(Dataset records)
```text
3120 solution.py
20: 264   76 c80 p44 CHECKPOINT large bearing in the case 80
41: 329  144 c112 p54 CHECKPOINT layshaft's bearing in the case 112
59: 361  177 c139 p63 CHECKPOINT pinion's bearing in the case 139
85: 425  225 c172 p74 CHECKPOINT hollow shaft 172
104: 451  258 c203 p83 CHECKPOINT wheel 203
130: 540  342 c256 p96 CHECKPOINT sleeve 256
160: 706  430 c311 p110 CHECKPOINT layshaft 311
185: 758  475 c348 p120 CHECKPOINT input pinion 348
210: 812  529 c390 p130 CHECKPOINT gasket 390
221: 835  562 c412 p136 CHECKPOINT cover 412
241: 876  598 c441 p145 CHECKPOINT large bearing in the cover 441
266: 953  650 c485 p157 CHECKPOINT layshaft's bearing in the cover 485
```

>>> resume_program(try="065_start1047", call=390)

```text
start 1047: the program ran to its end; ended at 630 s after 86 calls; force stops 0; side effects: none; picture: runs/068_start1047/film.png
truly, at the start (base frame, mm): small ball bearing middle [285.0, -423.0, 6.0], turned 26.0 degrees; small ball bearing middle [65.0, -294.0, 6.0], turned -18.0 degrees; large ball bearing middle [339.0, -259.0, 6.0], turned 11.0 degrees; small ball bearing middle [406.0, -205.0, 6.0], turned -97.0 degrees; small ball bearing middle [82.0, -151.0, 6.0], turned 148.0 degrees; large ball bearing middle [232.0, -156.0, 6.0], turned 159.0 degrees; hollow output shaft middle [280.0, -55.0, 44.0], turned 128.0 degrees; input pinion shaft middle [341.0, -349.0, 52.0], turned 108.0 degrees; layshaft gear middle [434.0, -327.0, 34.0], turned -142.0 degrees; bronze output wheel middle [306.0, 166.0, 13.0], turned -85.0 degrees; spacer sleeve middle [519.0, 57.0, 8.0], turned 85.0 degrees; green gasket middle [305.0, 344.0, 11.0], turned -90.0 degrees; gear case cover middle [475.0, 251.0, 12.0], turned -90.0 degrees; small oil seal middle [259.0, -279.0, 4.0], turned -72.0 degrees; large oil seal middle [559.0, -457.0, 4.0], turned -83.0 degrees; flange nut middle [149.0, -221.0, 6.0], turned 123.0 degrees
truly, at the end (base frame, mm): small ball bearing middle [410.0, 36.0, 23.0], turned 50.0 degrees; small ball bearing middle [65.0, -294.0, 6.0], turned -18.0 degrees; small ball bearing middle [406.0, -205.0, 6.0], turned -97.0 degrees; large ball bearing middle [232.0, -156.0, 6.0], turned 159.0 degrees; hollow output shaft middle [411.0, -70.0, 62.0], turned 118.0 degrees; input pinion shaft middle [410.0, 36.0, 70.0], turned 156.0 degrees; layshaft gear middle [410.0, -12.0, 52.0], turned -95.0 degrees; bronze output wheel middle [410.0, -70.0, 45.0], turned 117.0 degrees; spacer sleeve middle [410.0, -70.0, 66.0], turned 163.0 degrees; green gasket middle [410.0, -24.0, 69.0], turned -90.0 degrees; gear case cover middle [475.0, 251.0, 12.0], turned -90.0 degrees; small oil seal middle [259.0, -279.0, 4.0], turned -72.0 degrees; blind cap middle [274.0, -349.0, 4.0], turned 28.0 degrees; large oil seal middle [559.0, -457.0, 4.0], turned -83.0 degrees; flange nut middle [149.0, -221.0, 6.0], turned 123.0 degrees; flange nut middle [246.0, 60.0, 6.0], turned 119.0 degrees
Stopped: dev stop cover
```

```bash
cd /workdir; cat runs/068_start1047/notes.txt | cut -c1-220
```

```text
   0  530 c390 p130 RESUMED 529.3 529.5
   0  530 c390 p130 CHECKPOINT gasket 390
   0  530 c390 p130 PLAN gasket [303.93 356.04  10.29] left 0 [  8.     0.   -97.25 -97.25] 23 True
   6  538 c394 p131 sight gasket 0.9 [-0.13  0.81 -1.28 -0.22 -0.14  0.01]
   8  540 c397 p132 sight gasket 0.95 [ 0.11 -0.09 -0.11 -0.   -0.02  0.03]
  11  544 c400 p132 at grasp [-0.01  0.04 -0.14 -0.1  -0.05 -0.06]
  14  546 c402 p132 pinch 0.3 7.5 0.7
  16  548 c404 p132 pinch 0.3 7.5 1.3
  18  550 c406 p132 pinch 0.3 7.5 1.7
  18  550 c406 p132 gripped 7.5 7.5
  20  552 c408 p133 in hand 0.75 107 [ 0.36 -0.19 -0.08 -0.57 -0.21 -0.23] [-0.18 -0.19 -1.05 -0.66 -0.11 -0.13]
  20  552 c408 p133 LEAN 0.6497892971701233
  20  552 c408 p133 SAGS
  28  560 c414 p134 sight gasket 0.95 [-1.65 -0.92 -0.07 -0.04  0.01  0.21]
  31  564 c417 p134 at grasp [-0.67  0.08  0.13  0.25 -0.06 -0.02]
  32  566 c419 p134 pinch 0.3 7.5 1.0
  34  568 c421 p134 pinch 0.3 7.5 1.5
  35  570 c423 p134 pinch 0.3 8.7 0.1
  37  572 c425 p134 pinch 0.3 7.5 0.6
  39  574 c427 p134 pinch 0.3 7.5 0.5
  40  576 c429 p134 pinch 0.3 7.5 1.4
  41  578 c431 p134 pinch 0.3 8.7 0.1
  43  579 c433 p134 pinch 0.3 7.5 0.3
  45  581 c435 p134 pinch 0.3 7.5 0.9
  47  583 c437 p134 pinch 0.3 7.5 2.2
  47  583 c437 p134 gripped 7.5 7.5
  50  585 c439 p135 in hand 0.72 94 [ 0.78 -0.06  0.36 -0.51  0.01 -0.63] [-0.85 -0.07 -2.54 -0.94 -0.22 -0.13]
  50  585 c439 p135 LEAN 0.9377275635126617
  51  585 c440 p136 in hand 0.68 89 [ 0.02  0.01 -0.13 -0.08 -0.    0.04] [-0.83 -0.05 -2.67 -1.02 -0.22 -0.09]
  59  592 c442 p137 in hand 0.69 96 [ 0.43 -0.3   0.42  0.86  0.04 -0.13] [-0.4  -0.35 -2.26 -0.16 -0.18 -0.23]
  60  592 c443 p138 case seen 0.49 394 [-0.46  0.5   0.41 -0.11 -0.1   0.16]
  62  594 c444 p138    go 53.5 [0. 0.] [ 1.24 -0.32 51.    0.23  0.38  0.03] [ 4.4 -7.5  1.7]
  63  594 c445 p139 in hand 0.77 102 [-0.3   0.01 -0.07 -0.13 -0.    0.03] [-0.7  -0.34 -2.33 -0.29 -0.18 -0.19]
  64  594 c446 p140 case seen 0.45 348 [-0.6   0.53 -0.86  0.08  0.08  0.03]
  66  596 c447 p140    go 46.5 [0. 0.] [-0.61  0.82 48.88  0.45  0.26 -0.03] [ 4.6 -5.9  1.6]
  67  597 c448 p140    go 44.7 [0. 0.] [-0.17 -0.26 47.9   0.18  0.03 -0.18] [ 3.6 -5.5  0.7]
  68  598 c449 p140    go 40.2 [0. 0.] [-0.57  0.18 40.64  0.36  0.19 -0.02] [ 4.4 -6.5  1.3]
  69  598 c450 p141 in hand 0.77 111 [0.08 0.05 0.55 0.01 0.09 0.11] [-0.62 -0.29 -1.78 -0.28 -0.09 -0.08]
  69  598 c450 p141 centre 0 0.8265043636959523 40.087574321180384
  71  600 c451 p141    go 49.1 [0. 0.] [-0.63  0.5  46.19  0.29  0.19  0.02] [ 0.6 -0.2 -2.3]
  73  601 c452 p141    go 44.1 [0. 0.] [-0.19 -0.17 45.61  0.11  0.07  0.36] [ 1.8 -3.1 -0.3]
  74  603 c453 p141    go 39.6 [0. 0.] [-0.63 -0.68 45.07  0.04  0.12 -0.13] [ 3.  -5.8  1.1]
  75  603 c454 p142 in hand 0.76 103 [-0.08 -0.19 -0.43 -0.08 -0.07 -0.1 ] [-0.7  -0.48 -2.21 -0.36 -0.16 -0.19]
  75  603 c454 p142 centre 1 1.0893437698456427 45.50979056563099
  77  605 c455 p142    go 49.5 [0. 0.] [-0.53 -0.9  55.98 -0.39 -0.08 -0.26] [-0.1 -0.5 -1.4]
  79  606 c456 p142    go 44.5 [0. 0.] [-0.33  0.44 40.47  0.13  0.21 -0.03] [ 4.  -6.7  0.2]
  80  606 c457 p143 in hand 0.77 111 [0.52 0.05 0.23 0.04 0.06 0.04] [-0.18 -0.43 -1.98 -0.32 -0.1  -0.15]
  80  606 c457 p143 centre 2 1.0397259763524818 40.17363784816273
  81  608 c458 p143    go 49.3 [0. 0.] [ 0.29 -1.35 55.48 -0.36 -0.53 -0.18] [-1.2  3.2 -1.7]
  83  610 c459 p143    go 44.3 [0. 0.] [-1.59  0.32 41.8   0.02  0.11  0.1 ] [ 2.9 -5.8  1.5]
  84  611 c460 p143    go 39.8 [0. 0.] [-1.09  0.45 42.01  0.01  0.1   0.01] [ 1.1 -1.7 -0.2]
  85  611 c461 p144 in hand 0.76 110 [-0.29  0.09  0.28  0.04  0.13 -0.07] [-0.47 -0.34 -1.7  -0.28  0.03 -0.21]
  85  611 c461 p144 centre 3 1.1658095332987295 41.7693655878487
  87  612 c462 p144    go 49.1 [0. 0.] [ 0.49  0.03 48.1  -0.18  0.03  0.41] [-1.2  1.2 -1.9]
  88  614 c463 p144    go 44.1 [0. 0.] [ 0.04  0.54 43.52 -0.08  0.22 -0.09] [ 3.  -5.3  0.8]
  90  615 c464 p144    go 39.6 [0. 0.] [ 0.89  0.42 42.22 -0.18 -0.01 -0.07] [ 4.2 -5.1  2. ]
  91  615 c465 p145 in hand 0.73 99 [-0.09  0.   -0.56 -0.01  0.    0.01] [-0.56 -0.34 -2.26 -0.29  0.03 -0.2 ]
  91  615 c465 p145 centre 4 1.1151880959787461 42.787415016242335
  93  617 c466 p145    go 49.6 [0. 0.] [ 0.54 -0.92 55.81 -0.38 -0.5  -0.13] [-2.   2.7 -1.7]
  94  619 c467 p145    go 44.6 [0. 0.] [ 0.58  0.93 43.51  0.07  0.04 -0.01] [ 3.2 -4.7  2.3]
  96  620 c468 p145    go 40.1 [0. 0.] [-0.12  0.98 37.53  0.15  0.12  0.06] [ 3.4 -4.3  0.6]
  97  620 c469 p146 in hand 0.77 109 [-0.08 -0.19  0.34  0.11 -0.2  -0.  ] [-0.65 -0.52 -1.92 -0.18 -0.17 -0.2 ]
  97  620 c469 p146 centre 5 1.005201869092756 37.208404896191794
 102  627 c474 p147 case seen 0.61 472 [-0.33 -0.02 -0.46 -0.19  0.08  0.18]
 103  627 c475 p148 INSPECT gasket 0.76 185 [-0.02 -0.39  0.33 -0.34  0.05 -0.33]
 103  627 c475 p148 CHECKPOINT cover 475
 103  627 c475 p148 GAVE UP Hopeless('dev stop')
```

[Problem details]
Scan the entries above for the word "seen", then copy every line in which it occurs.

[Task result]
  60  592 c443 p138 case seen 0.49 394 [-0.46  0.5   0.41 -0.11 -0.1   0.16]
  64  594 c446 p140 case seen 0.45 348 [-0.6   0.53 -0.86  0.08  0.08  0.03]
 102  627 c474 p147 case seen 0.61 472 [-0.33 -0.02 -0.46 -0.19  0.08  0.18]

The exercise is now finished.